Friday, February 04, 2011

Holy Seacow, Batman!

BY JIM WAYMER • FLORIDA TODAY • February 3, 2011

In what officials said they believe to be the first federal criminal prosecution in Florida for striking and killing a manatee with a boat, a Merritt Island man was sentenced Wednesday for killing a sea cow while zipping through a manatee slow zone.

Joseph Miata Jr., 62, who had been cited repeatedly for speeding through manatee zones, had to forfeit his $5,500, 20-foot boat to the federal government and pay a $600 donation to a wildlife conservation group.

"This is the first time that we're aware of that we ever prosecuted someone for a lethal take," said Chuck Underwood, a spokesman for the U.S. Fish and Wildlife Service.

Miata was criminally charged by the United States Attorney's Office, Orlando Division, in October for violating the Endangered Species Act.
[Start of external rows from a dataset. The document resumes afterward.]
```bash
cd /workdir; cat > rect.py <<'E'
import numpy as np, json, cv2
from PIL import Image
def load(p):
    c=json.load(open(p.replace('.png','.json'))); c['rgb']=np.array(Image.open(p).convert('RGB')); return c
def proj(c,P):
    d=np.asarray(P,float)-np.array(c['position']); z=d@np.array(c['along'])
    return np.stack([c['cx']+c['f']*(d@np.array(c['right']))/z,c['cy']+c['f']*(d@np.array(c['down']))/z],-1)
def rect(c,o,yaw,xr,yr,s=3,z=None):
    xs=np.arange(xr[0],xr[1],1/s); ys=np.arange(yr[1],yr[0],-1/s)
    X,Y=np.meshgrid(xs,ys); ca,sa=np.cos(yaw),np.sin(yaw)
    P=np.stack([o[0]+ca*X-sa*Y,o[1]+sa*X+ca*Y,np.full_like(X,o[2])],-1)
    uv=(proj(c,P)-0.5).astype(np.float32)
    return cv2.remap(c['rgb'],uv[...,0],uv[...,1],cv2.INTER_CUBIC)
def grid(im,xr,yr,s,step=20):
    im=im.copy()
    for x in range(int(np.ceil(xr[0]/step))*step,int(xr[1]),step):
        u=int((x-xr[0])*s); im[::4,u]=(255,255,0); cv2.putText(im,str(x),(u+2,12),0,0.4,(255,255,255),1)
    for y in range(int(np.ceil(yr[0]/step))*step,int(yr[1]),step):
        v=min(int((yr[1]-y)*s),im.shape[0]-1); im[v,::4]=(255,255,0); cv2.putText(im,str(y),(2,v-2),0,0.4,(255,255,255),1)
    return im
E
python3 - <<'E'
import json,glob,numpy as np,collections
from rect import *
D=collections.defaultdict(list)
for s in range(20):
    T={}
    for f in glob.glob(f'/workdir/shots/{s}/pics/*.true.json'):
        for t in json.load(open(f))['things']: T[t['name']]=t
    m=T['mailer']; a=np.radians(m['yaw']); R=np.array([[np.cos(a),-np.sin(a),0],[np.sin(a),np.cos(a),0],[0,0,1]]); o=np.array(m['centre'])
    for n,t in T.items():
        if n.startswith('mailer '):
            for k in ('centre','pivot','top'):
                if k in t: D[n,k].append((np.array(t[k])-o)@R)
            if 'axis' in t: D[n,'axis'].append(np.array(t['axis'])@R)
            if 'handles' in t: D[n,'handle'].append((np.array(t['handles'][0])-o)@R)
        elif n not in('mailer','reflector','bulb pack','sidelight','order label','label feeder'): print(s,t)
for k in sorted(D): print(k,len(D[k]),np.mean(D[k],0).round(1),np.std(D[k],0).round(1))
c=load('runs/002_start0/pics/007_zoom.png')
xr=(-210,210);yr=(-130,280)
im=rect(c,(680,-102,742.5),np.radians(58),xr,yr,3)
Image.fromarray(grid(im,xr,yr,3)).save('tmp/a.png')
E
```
The manatee was killed as he sped through Sykes Creek last summer.

He pleaded guilty to the misdemeanor charge.

Miata could not be reached for comment Wednesday and a call to his attorney was not returned.

U.S. Magistrate Judge David Baker sentenced Miata to one-year federal probation.

Miata faced a maximum one-year imprisonment, a fine of $100,000, and up to a year of supervised release, according to court records.

Miata must forfeit the 20-foot boat -- a 1987 Mach 1 by Freedom Boats -- he was operating when he hit the manatee.

The charges stem back to July 11, when the state's Wildlife Alert Hotline received a call at about 8:20 p.m. reporting that a boat was speeding through a manatee zone in Sykes Creek Manatee Refuge and had struck and killed a manatee.

The area is a slow-speed manatee protection zone, Underwood said.

The female manatee had been lactating, with a 10-month-old calf by her side.

Florida Fish and Wildlife Conservation Commission officers stopped a boat that evening operated by Miata that matched the description of the speeding vessel. At first, officers couldn't find the dead manatee.

The next morning, FWC received a report of a dead manatee floating among live manatees on the west shore of Kiwanis Island, near the public rest rooms and playground, according to court documents.

An officer found the carcass near where it was struck, but the orphaned calf couldn't be found.

According to witnesses, Miata was operating his boat at full plane through the slow speed zone when he struck the manatee. The boat's propeller struck the manatee's head.

Federal agents served a search warrant on Miata's Merritt Island residence on July 22, seizing his boat as evidence.

Miata had been cited May 31 by the FWC, less than two months earlier, for speeding through a manatee zone.

"That was probably about 100 yards from where he killed the manatee," said Neil Gardner, special agent for U.S. Fish and Wildlife.

And prior to that, USFWS officers had stopped him on a similar speeding violation in Volusia County, Gardner said.

"He was an habitual violator and we caught up with him," Gardner said.